Esse volume contribuiu, por exemplo, para a produção nacional de rações para animais. No ano passado, somando os produtos destinados a todo tipo de criação e com as diferentes matérias-primas, a fabricação nacional bateu 82 milhões de toneladas. Essa quantidade correspondeu a cerca de 7% do suprimento global. Assim, o país ficou em terceiro lugar no ranking global de produção.

Diferentemente do que pode ocorrer em 2023, entretanto, não houve a concorrência dos importadores chineses pelo milho do Brasil na maior parte de 2022. Os embarques desse grão destinados à China tiveram início em outubro.
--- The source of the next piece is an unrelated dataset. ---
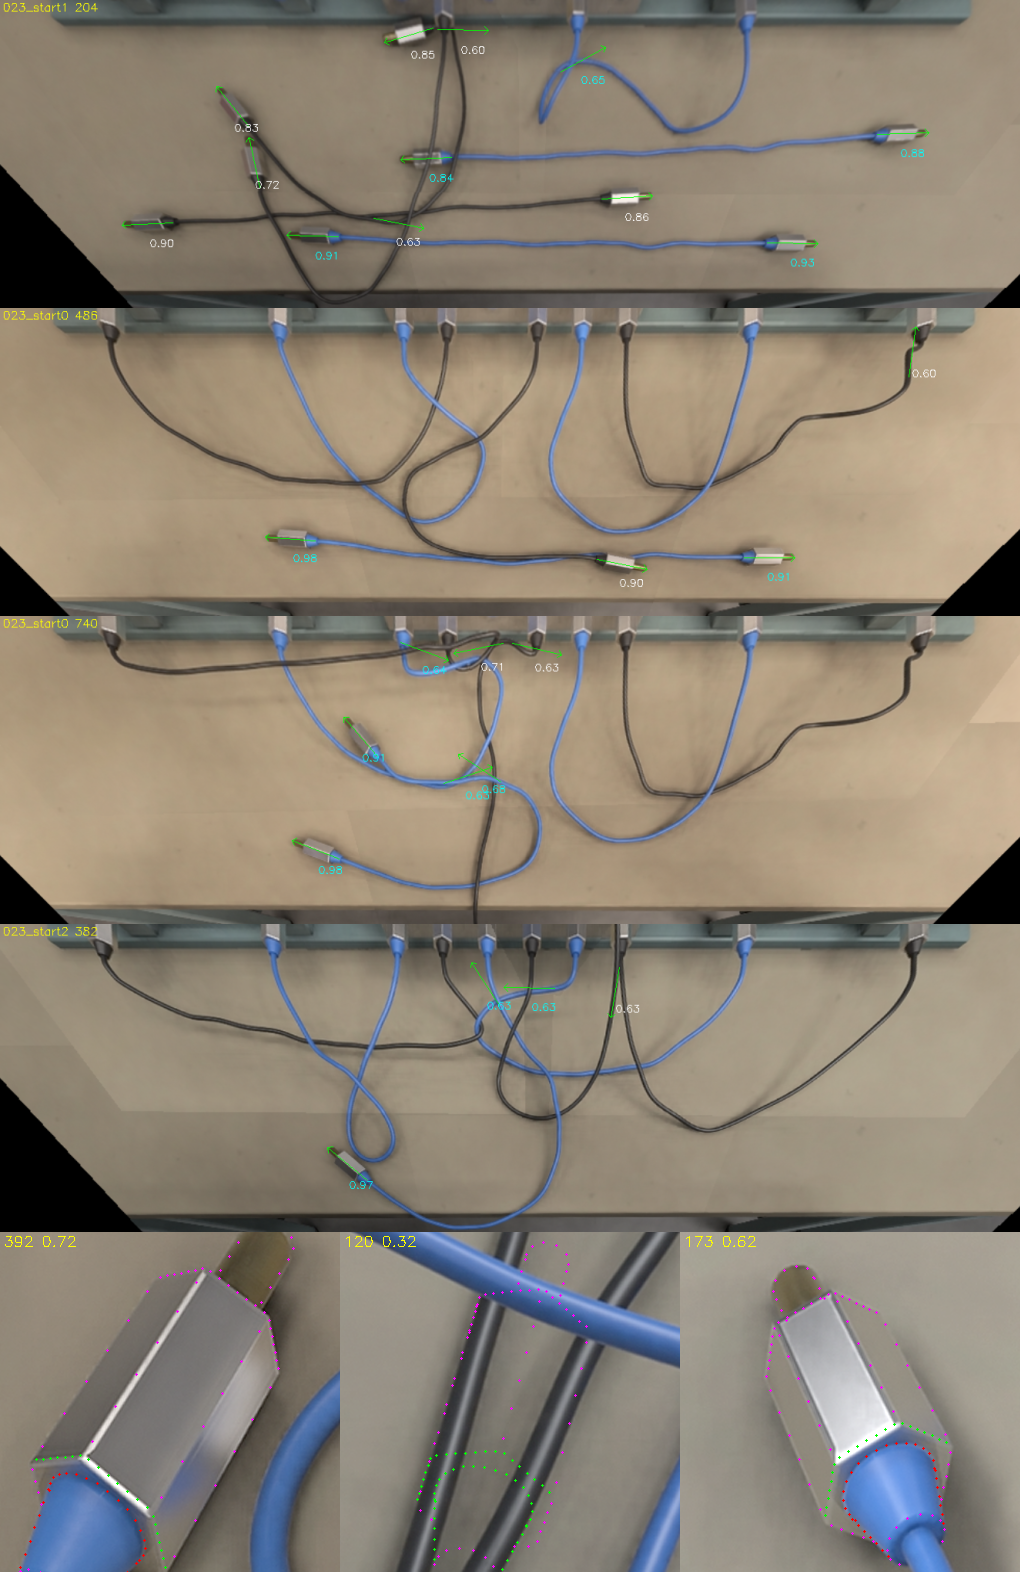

Em três meses, o gigante asiático absorveu pouco mais de 1 milhão de toneladas de milho do Brasil. A demanda está pressionada pela invasão russa à Ucrânia. Antes do conflito, os agricultores ucranianos estavam entre os maiores fornecedores de milho para a China.

Gargalo logístico no Brasil

José Antônio Ribas Júnior, presidente do Sindicato das Indústrias da Carne e Derivados no Estado de Santa Catarina, argumenta que a exportação do grãos in natura agrega menos para a economia nacional que o consumo nas granjas. “A conta é muito simples, exportar uma commodity, como grão, gera menos retorno ao país do que transformá-lo em proteína animal”, explicou. Ele lembra que “a cadeia de agregação de valor” construída na engorda dos animais cria empregos, riquezas e desenvolvimento.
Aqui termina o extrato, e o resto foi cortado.